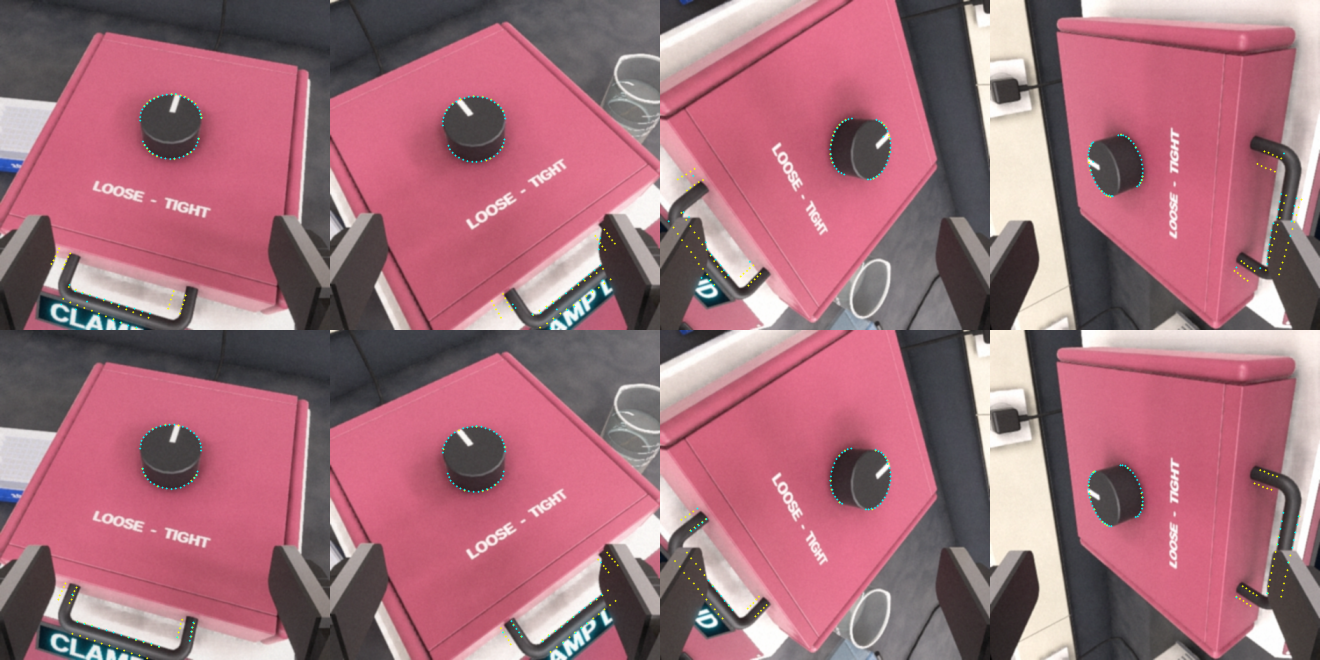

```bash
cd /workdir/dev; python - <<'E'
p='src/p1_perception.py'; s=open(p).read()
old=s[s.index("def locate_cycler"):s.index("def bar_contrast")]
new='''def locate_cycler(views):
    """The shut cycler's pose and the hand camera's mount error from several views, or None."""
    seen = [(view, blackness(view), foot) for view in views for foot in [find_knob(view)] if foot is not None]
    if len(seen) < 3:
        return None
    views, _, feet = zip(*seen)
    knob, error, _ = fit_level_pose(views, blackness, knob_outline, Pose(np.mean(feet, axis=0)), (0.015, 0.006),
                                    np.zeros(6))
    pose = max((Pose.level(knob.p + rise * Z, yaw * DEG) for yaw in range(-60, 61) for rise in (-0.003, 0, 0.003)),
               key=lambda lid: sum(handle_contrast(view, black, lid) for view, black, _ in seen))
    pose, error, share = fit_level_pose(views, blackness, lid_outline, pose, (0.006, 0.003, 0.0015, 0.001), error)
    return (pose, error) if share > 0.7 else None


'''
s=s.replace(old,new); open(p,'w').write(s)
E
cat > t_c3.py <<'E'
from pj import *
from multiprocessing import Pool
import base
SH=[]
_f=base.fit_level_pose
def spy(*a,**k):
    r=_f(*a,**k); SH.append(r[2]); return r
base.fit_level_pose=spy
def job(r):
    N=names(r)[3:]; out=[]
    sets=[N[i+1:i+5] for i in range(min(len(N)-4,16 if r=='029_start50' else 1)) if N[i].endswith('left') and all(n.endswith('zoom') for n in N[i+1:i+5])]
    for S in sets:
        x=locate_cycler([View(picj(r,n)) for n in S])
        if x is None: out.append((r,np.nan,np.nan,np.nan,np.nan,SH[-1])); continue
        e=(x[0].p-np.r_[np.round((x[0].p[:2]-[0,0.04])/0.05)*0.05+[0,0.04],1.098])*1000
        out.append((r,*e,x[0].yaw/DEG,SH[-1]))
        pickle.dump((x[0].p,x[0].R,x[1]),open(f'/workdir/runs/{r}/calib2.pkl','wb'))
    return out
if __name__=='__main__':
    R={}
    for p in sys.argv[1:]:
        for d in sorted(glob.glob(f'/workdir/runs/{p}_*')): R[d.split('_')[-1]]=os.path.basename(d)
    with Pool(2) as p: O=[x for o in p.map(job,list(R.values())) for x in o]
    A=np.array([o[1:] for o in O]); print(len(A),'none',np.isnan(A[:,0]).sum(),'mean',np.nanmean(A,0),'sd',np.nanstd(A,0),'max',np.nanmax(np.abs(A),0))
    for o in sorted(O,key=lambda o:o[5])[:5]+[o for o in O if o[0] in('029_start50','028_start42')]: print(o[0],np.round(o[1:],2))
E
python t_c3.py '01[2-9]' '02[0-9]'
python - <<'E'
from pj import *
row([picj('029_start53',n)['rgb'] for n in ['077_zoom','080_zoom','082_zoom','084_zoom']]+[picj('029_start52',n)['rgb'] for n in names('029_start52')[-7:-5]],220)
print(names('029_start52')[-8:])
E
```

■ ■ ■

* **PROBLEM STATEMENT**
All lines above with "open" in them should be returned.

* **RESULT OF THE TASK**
p='src/p1_perception.py'; s=open(p).read()
s=s.replace(old,new); open(p,'w').write(s)
        pickle.dump((x[0].p,x[0].R,x[1]),open(f'/workdir/runs/{r}/calib2.pkl','wb'))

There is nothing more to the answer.